At the beginning of the fellowship, we had two weeks of onboarding in which we learnt all about the work that Global Citizen does and how the organisation has achieved. Which, if I’m being completely honest, was overwhelming because there are so many cogs that run this machine!

From then, we were placed in various departments that align with Global Citizen’s four pillars: creative, marketing, campaigns, and rewards. This allowed us to learn effective communication, leadership, and persistence, among many other tools to help us transition to the corporate space.

As fellows we were immersed in a programme that helped us gain valuable workplace experience, skills training, and an opportunity to network with many grassroots organisations and prominent figures I could never have imagined I’d meet. Not to mention the fun that I had in being able to play a meaningful part in impactful campaigns such as Global Citizen Live, 16 Days of Activism, and our very own #WeCanPeriod.  

However, frankly speaking, working with a cohort that spanned across two different countries — and in a global office in general — brought about its fair share of challenges.  For instance, we worked with different time zones, different laws and policies, and different worldviews which made for a colourful, if not challenging, experience.

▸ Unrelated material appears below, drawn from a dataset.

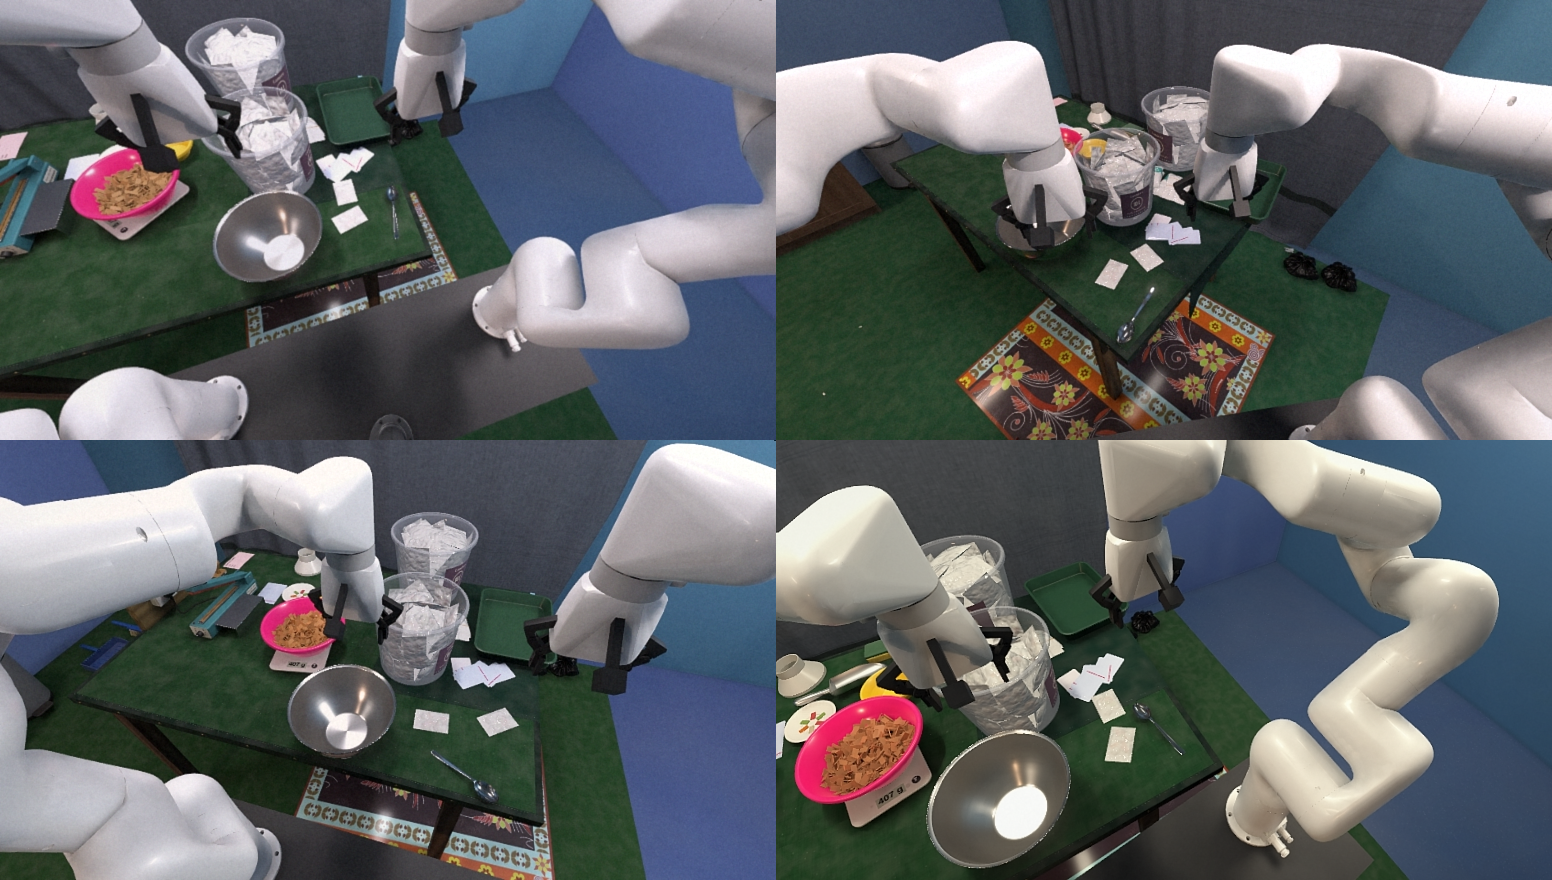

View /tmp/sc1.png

Despite all of this, I think this is what set us apart as Global Citizens in the end. We were able to work with people who don’t have the same background as us and still work amicably towards one common goal, ending extreme poverty. By placing our differences aside and placing our humanity at the forefront, we were able to create an incredible impact, and a certain kind of resilience that we will take with us to our future endeavours.

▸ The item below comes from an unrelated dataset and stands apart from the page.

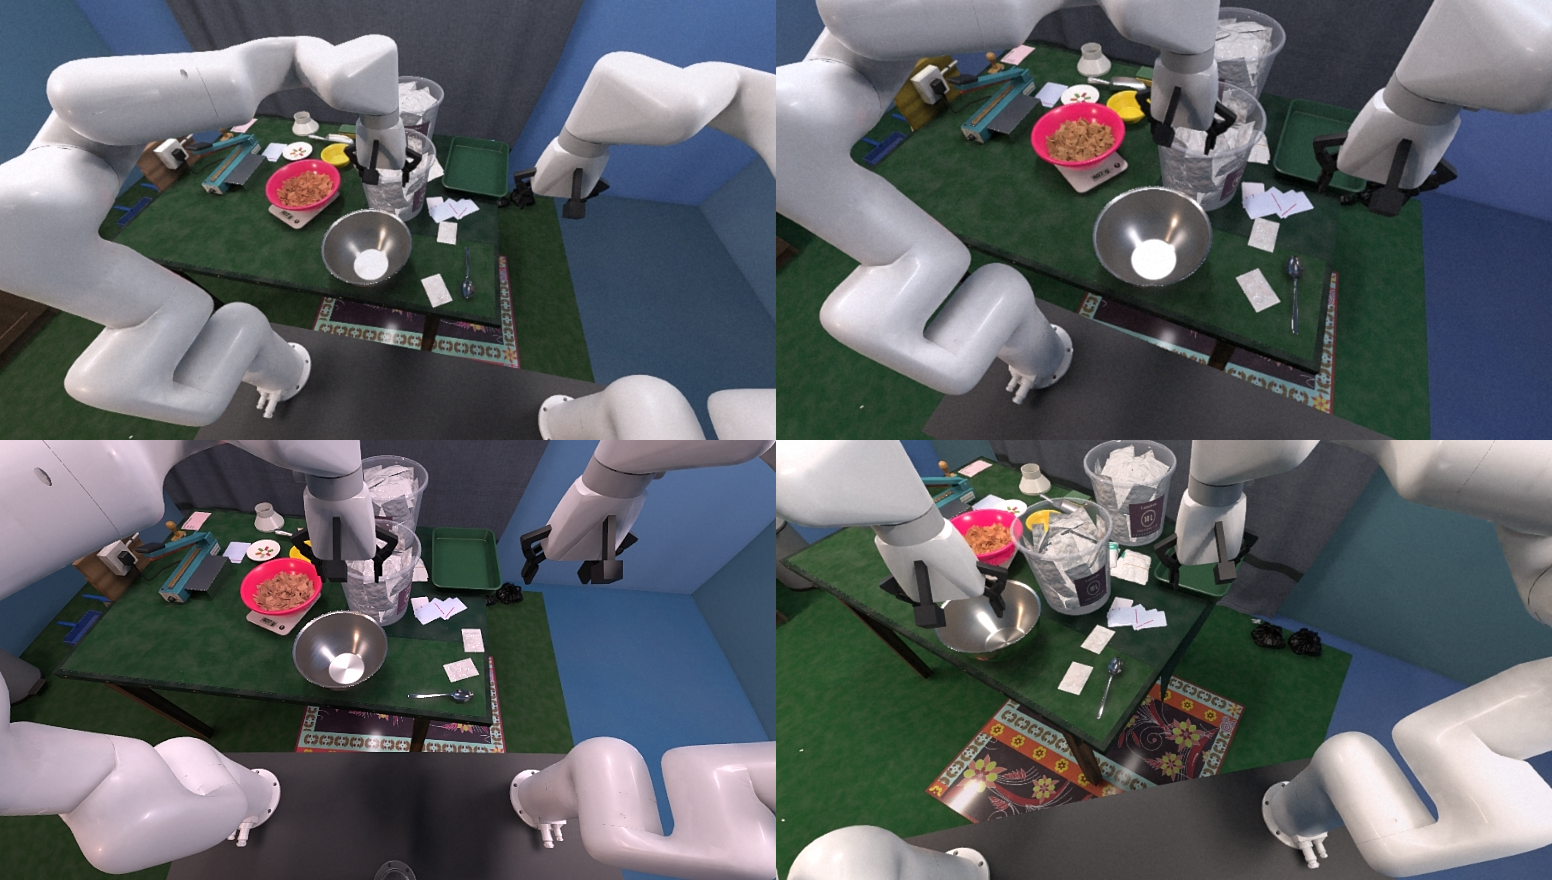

In the face of all the challenges, I consider myself blessed with this once-in-a-lifetime opportunity and what I have been equipped with from my journey. My favourite part about working at Global Citizen was the constant realisation that I am part of something bigger. I have nothing more than to say, “Ke a leboga”, thank you so much Global Citizen and BeyGOOD for your belief in me. I am ready to seize the day!

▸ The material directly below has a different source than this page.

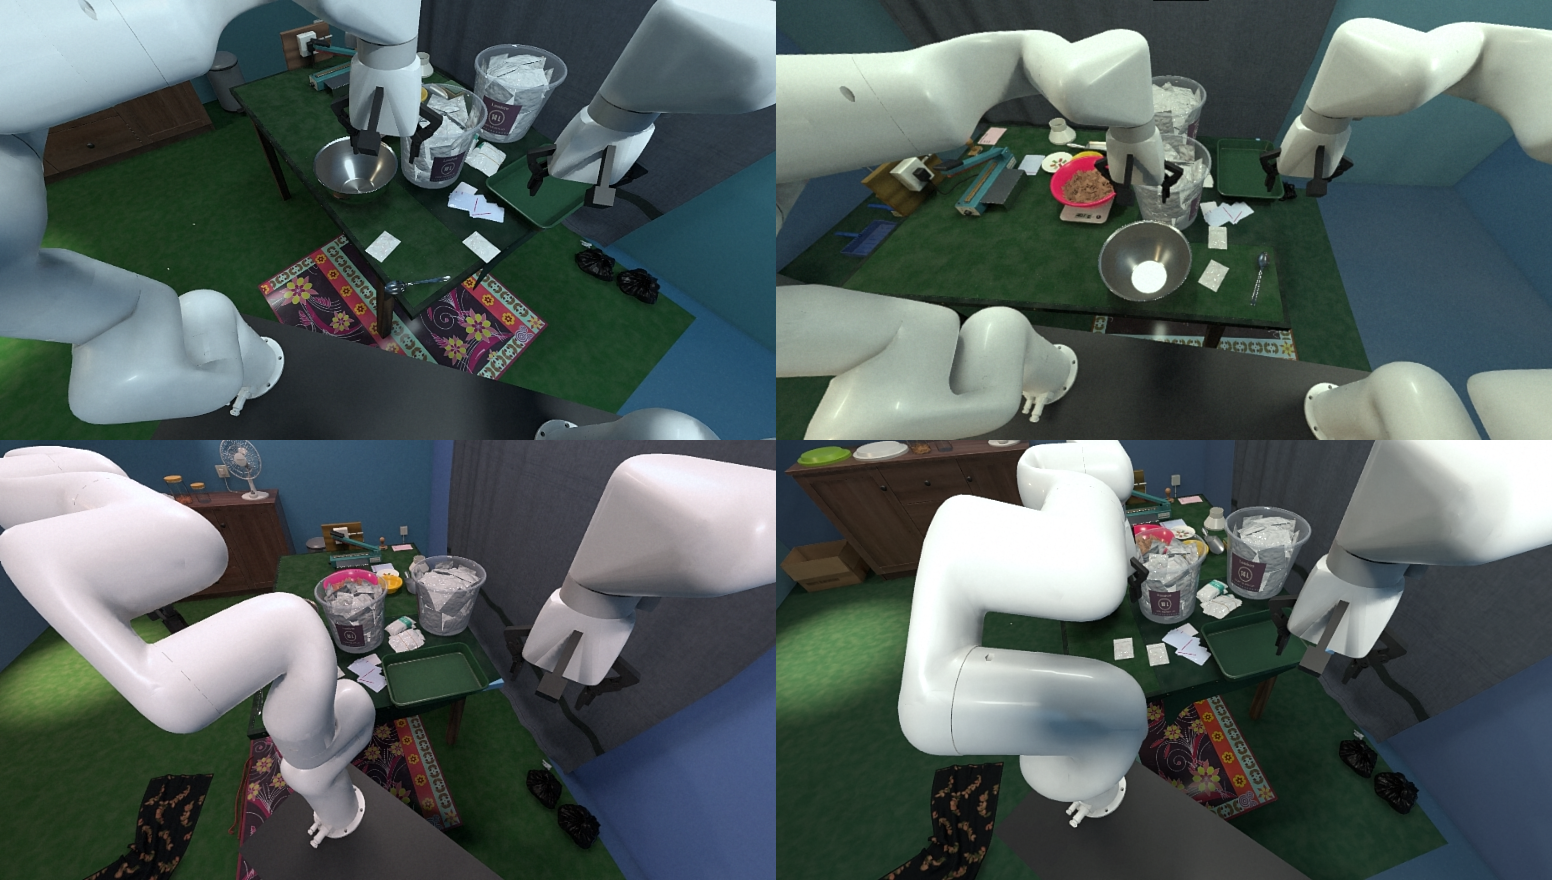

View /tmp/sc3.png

We wanted to share a few words with the world to highlight our experiences in the programme. I had a conversation with the incredible young people that I call my fellow Fellows, and asked them what their journey has taught them about being a Global Citizen — this is what they had to say:

1. Azeez Abubakar

Azeez Abuakar speaks to fellow participants taking part in the Global Day of Action for Climate Justice in Glasgow, Scotland during COP26 on Nov. 6, 2021.
Image: Iman Tajik for Global Citizen

“I learnt how to act better on a local level and think globally during my fellowship journey. I have also learnt that my actions can make a difference regardless of where I am in the world. Being a BeyGOOD fellow has enabled me to discover myself more deeply and be the change I want to see in the world.”

2. Adekunle Adepoju

“My journey as a BeyGOOD Fellow has better enforced the idiom, “it takes a village”. It takes a village to become a true Global Citizen, and it takes a village for us as Global Citizens to be able to make the impacts that we wish to make.”

3. Blossom Egbude

Egbude Blossom on a charity outreach to Iwaya, Yaba, Lagos to distribute relief materials
Image: Supplied

“I’ve learnt that being a Global Citizen involves giving yourself to a cause that you truly believe in. The journey will not always be easy, but it will be purposeful.”

4. Jenny Emem

“Being a BeyGOOD Fellow has taught me that being a Global Citizen is a consistent, conscious effort. To be a Global Citizen means to apply the best of your ability, to be a positive catalyst regardless of your resources at that time. Simply put, to do the most with what you have, to give your best self in the place that you are.”

5. Gideon Fakomogbon

“Always be empathetic to the needs of others. Don’t look for a possible solution from your point of view, but instead, always problem solve from the perspective of who you are helping. Don’t just empathise; add action to it. Take practical steps to help the next person in line, not waiting to get something in return.”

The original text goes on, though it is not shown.